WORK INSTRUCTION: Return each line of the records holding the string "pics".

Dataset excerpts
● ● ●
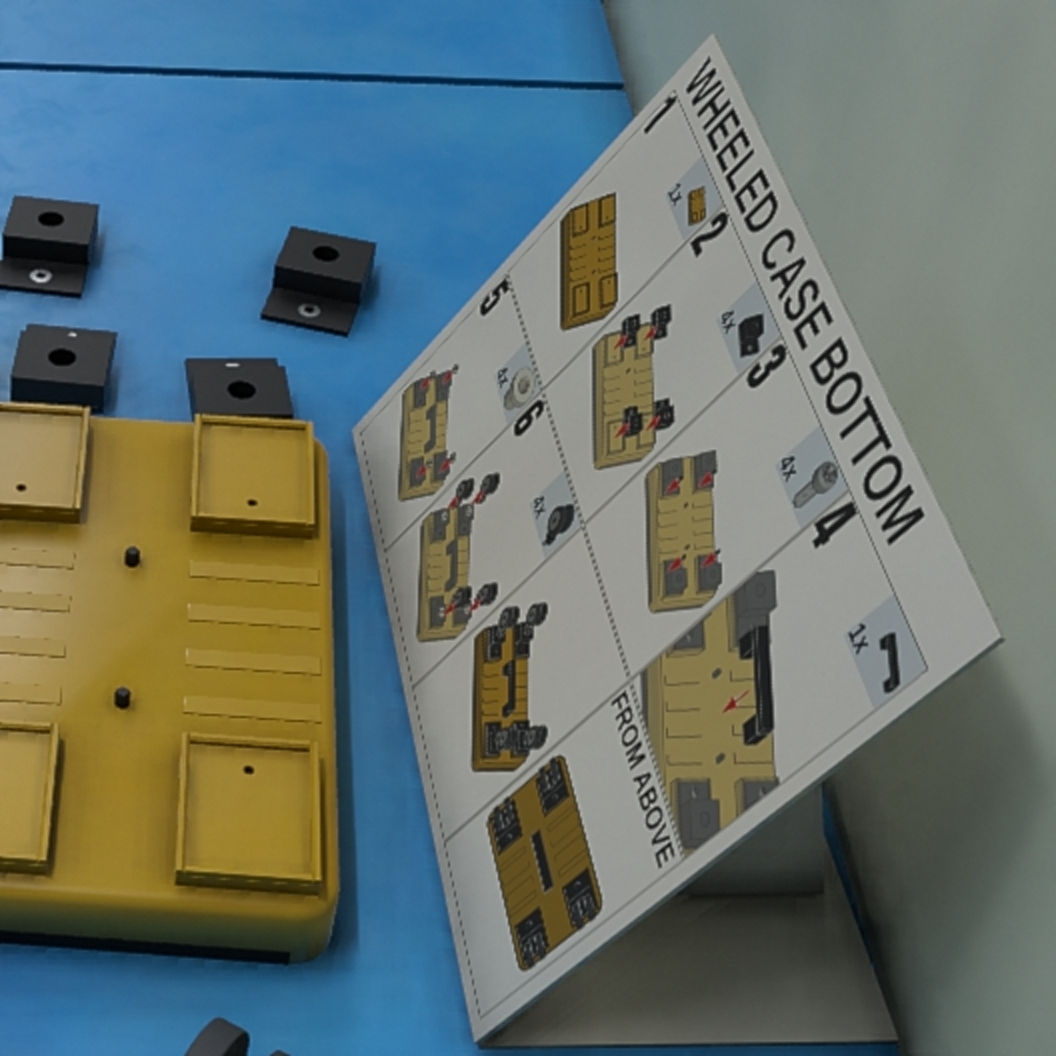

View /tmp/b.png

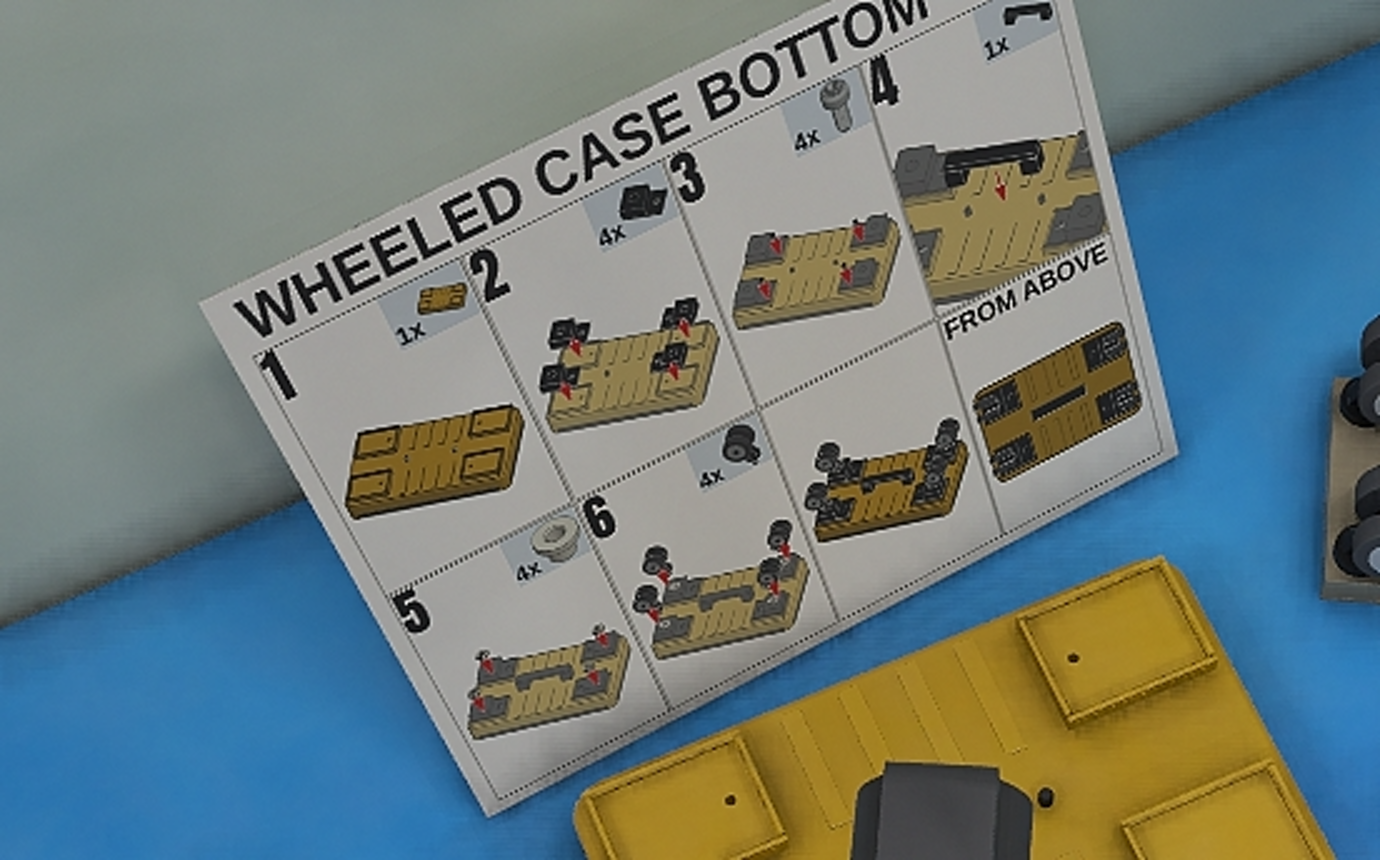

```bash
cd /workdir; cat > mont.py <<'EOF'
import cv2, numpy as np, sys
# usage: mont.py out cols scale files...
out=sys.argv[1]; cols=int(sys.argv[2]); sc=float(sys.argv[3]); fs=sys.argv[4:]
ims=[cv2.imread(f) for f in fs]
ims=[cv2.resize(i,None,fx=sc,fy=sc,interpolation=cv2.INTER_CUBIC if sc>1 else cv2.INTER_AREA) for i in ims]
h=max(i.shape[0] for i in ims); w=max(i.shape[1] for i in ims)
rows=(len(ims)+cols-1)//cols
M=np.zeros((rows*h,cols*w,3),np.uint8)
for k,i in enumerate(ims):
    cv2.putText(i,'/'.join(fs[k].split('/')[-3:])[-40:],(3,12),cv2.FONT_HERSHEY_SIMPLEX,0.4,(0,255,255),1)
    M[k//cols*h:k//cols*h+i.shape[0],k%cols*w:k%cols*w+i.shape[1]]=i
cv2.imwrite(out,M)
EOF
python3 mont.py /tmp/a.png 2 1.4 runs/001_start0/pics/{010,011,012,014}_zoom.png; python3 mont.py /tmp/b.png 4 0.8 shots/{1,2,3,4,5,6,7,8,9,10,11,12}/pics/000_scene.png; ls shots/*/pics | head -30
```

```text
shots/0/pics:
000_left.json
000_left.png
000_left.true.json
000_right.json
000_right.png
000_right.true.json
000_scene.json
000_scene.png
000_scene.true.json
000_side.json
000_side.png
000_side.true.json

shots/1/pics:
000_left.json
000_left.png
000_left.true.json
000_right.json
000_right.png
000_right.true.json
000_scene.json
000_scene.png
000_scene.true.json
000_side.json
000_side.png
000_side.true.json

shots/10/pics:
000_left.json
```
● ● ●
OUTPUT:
python3 mont.py /tmp/a.png 2 1.4 runs/001_start0/pics/{010,011,012,014}_zoom.png; python3 mont.py /tmp/b.png 4 0.8 shots/{1,2,3,4,5,6,7,8,9,10,11,12}/pics/000_scene.png; ls shots/*/pics | head -30
shots/0/pics:
shots/1/pics:
shots/10/pics:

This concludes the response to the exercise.